Montrouge ça chauffe!
Le salon débute le 5 mai prochain à la Fabrique, à Montrouge. Je me sens prêt, même si je ne sais pas ce que ça veut dire. Pour tout dire, je suis bien heureux de participer à ce salon dans une ville où j’ai grandi.
En attendant, j’ai dessiné, j’ai lu, j’ai écris, j’ai été au cinéma. Voilà pourquoi, je n’étais pas trop présent, ces derniers temps, sur ce blog.
J’ai été voir des expositions aussi, notamment en galerie. Et comme ce n’est pas fini je vous en conseille trois. La première, Mona Hatoum à la galerie Chantal Crousel. Il faut être dingue de rater ça, les pièces sont superbes, notamment ce rideau de barbelé qui vient nous accueillir dès que l’on ouvre les portes de la galerie, un rideau qui nous fait penser aux pénétrables de Soto, en plus violent. Et ces cartes sur lesquelles on distingue des élévations, ou des points d’impact de bombes. Nous pouvons lire ces découpages graphiques comme on le veut, le résultat est bien efficace et poétique comme l’ensemble de l’œuvre de l’artiste libanaise. Il y aussi cette exposition collective à la galerie Dohyang Lee, une exposition de dessins autour du paysage, qui a débutée pendant la grande semaine parisienne de foires consacré au dessin contemporain, moderne, et classique. La galerie propose un bien bel ensemble d’œuvres, notamment ces dessins de cascades au feutre réalisés par Anne Colomes. Il y a aussi les autoportraits dans la nature de Laurent Le Deunff qui sont tout autant étonnant dans leur facture, avec un effet vaporeux. Les images provenant de vidéos d’Anne Colomes tournées lors d’une traversée des provinces de la Colombie-Britannique et de l’Alberta au Canada.
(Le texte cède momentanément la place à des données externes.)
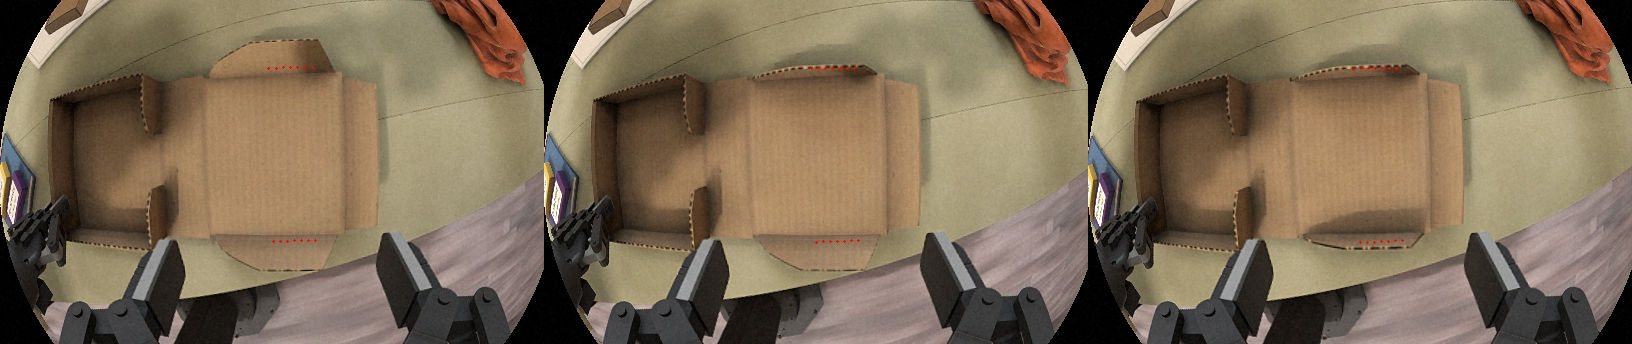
Et puis, il y a l’exposition d’Ernest T. à la galerie Gabrielle Maubrie. Ernest T. qui est l’invité du Salon de Montrouge, présente une nouvelle série de peinture. Plus exactement, il s’agit de recadrages de « peintures nulles », accompagnés de cartels d’ « Information Consommateur », présentant une évaluation suivant certains critères de profondeur, d’équilibre, de pertinence…
Côté lectures, le Barbier et le nazi (lire ici un très bon article)m’a occupé ces derniers jours. Quel livre! Signé de l’écrivain Edgar Hilsenrath. Il nous emmène dans une histoire totalement folle pendant la seconde guerre mondiale, celle d’un certain Max Shulz, génocidaire, qui prendra l’identité de son ami d’enfance, Itzig Finkelstein. L’histoire d’un bourreau qui prend l’identité d’un juif pour éviter les poursuites en Allemagne. Le récit est celui du bourreau SS, on apprend tout de sa vie, jusque dans les moindres détails. Parfois, on en rigole même, parfois c’est d’un cynisme redoutable sur la nature humaine. Il s’agit là d’un très grand livre édité par Attila.